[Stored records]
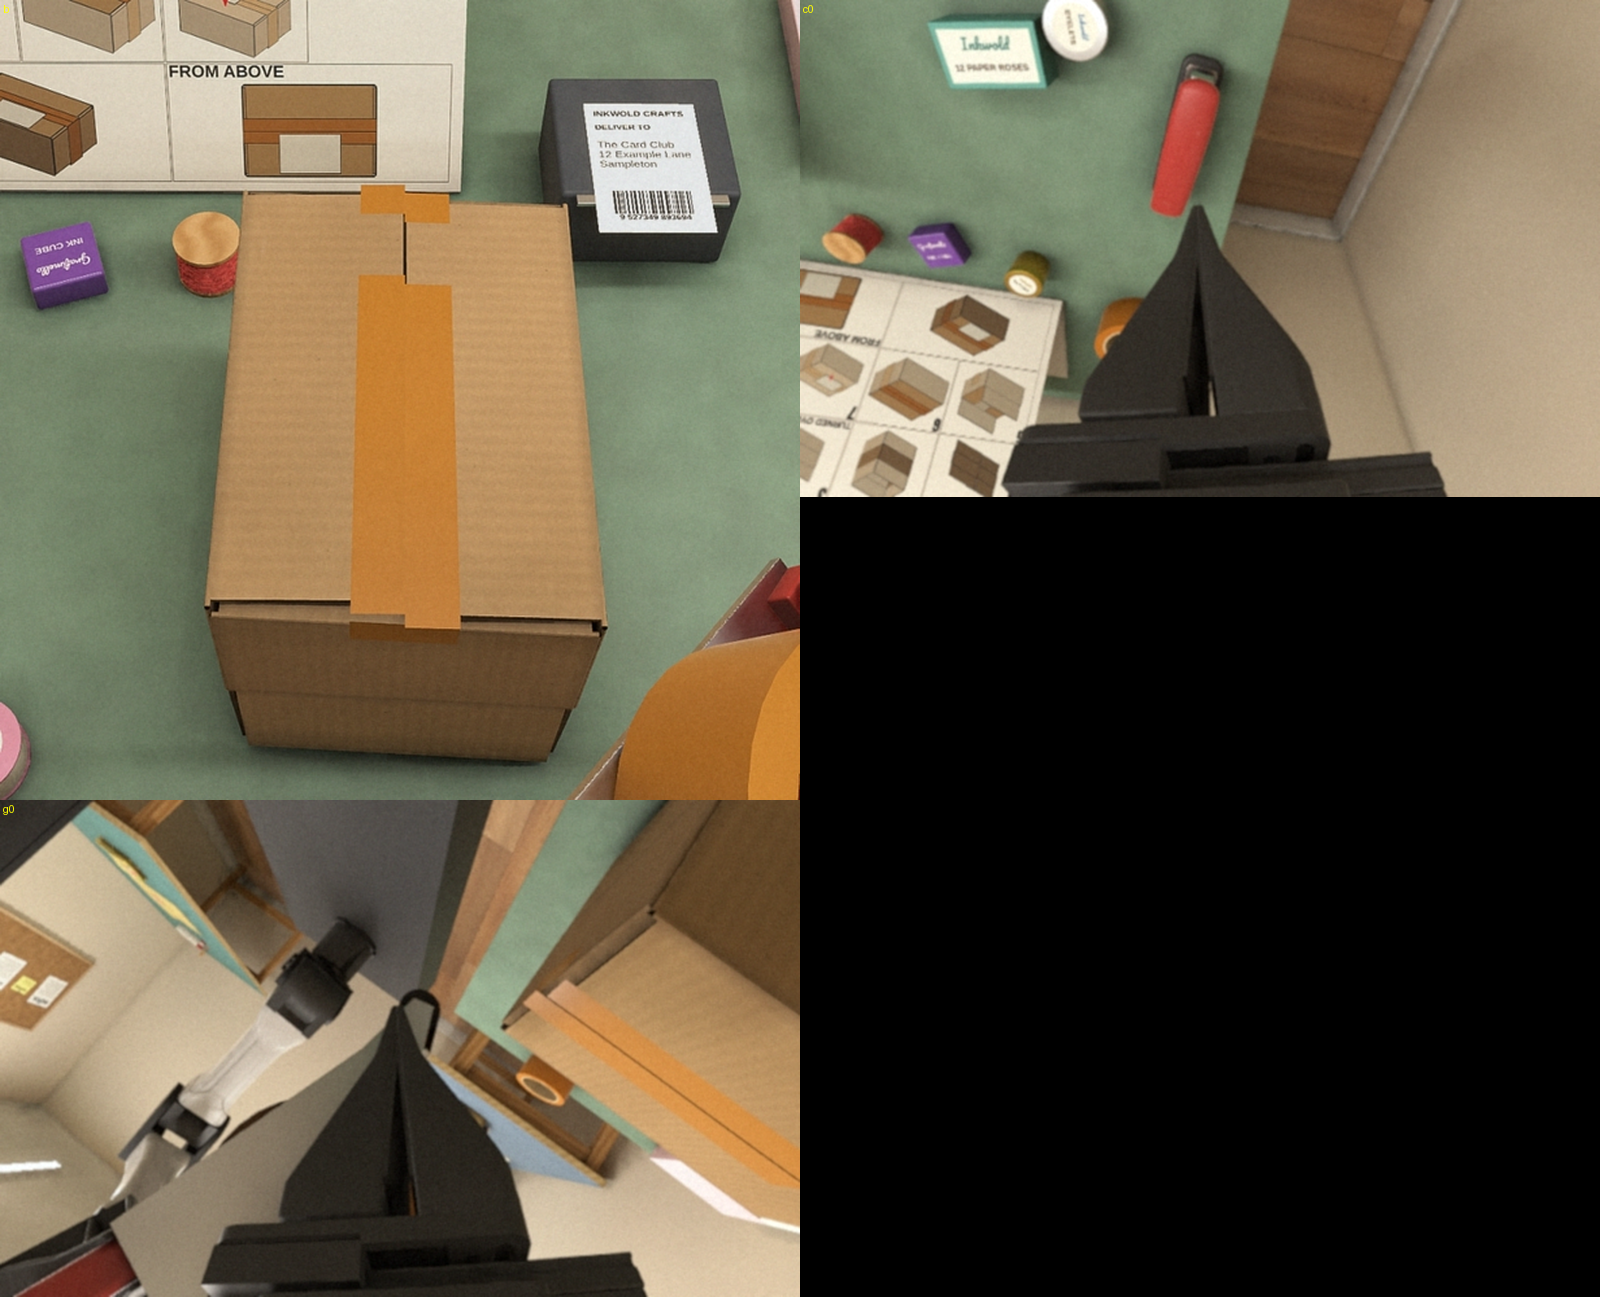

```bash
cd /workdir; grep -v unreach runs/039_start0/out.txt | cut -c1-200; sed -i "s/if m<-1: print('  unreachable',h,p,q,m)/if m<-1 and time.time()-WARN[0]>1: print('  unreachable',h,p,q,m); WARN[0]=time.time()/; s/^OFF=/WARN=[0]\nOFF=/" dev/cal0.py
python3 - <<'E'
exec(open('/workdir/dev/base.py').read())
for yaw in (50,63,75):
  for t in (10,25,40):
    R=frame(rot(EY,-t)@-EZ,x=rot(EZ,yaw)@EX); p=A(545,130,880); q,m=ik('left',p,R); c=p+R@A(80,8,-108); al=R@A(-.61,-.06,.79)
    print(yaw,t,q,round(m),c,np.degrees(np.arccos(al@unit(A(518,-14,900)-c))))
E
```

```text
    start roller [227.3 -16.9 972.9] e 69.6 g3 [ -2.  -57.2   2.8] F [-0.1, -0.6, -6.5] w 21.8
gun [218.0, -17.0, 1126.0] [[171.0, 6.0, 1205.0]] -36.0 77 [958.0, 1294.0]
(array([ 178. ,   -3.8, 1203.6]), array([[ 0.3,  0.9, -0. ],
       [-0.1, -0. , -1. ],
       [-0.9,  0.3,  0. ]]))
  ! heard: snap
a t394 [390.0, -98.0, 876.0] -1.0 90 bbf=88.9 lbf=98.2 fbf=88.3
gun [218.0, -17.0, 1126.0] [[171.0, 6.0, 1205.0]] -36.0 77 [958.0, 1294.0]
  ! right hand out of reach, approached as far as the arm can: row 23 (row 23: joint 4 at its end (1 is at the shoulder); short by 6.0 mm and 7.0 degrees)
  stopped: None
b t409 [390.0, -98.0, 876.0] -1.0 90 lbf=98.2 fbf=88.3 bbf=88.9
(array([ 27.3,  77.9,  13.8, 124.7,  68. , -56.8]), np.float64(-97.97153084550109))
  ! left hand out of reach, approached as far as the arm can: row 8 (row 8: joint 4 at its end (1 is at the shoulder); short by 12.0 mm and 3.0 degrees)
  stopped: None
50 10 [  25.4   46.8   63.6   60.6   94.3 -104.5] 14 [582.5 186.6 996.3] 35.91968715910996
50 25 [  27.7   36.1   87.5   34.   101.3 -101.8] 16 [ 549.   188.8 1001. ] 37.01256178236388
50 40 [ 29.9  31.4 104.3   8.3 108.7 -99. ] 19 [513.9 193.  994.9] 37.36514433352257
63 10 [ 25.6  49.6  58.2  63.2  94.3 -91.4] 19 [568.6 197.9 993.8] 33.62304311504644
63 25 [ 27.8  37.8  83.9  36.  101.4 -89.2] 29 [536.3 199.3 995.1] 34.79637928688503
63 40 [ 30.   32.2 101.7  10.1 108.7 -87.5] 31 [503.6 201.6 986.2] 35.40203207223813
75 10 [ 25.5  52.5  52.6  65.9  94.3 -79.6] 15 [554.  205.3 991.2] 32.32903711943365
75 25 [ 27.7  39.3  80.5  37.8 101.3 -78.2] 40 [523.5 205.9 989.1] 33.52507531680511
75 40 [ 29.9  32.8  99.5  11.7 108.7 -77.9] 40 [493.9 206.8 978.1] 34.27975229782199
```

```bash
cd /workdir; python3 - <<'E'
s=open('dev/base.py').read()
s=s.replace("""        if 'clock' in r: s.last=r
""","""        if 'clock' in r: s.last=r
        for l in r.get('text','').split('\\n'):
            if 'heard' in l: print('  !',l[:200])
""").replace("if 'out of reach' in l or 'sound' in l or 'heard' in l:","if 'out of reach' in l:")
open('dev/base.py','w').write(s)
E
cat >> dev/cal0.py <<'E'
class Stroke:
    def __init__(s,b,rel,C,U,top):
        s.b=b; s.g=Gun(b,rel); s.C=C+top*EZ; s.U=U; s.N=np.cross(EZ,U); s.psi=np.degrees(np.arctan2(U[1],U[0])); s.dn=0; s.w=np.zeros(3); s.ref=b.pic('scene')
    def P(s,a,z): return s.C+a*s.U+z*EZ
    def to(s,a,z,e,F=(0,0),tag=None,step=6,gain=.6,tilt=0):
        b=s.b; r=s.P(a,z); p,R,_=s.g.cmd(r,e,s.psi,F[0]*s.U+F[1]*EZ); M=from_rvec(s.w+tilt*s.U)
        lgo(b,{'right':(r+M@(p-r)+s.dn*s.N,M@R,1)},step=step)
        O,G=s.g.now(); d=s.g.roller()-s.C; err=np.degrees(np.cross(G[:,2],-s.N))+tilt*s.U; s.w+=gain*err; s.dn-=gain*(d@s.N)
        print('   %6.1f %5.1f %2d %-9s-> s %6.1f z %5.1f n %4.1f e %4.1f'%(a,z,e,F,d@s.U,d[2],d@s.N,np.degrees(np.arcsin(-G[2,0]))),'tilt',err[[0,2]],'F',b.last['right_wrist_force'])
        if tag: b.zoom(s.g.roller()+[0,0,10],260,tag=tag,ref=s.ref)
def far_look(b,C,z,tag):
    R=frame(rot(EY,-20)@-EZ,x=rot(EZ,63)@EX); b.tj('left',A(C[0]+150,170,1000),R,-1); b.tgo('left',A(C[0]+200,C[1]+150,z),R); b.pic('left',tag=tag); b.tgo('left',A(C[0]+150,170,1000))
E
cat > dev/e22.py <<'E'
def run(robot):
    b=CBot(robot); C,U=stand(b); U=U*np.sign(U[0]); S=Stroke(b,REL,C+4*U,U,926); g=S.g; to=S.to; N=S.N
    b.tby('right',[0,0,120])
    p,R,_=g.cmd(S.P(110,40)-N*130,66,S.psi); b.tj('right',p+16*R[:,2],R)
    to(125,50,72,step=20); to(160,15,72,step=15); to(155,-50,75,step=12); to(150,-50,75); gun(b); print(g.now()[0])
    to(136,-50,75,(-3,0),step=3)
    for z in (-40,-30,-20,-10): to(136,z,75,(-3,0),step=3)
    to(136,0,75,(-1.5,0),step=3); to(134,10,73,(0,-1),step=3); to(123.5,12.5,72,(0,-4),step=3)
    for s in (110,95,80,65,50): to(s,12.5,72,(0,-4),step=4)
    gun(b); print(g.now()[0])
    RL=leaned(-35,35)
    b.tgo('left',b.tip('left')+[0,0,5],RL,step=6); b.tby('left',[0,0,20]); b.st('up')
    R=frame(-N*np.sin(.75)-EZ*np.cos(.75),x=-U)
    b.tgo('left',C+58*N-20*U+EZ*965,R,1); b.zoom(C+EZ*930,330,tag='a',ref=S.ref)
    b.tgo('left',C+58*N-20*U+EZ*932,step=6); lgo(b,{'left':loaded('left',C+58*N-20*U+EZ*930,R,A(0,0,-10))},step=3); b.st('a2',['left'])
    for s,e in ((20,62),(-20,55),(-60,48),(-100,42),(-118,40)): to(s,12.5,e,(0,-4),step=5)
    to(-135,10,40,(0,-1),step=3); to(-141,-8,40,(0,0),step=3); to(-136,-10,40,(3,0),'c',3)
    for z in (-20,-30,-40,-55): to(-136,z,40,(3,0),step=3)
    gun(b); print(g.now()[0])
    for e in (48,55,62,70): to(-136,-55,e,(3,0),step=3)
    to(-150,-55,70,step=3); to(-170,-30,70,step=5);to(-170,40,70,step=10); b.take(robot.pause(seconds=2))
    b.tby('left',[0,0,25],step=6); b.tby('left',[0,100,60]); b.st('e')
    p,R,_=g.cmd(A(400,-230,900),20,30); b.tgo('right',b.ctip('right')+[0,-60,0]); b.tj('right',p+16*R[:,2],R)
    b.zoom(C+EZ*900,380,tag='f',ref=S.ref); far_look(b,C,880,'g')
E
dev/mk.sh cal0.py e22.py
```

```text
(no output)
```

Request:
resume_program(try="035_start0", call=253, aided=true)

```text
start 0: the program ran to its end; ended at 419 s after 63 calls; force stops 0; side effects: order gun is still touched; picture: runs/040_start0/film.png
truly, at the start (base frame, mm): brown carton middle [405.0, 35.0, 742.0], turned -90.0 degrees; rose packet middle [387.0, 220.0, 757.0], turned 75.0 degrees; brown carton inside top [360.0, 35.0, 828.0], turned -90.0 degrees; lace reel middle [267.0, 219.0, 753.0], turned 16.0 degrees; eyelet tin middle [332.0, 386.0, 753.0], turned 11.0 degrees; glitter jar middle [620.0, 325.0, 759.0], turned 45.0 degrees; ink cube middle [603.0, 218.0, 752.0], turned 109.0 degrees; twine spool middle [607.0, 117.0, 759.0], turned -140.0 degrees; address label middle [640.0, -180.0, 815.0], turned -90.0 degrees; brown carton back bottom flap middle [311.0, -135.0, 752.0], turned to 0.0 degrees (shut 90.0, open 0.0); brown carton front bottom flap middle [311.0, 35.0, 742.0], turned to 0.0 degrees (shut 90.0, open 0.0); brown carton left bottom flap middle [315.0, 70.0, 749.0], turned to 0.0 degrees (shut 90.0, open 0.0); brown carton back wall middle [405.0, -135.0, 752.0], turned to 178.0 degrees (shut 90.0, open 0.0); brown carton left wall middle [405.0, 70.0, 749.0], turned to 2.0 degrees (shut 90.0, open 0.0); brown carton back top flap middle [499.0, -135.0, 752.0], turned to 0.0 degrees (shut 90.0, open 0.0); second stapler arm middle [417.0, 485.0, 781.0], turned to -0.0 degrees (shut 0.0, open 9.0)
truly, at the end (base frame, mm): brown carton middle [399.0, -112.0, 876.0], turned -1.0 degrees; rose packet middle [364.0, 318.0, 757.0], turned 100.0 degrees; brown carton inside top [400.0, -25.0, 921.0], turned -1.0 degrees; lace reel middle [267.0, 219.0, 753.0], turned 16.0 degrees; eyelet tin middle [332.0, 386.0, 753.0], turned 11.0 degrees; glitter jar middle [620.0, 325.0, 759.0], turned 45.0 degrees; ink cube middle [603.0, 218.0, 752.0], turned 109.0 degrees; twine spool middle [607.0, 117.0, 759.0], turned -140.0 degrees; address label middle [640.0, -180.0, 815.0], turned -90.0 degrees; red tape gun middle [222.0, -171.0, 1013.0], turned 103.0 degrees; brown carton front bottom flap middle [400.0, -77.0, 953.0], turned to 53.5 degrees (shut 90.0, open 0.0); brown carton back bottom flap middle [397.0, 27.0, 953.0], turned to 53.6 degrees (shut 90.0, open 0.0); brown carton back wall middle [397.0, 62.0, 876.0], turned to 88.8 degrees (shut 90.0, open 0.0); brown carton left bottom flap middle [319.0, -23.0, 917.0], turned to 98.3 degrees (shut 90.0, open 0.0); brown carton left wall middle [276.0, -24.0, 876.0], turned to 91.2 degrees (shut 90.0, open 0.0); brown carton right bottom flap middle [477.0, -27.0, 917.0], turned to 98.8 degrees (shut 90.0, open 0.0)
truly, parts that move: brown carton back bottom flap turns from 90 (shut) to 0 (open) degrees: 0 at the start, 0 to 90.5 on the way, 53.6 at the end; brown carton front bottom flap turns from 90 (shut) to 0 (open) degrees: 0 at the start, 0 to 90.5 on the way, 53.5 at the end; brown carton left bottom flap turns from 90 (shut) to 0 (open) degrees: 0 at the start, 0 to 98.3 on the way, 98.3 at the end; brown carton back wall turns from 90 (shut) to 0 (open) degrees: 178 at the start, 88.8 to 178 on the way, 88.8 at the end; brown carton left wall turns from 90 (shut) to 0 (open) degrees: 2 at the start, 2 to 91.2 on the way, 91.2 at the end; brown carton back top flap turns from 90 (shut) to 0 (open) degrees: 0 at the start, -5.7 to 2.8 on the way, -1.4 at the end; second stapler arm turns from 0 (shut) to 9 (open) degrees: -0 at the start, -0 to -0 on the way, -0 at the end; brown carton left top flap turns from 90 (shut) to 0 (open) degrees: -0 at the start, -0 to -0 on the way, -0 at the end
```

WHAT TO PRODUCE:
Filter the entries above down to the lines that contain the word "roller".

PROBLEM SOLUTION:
    start roller [227.3 -16.9 972.9] e 69.6 g3 [ -2.  -57.2   2.8] F [-0.1, -0.6, -6.5] w 21.8
        O,G=s.g.now(); d=s.g.roller()-s.C; err=np.degrees(np.cross(G[:,2],-s.N))+tilt*s.U; s.w+=gain*err; s.dn-=gain*(d@s.N)
        if tag: b.zoom(s.g.roller()+[0,0,10],260,tag=tag,ref=s.ref)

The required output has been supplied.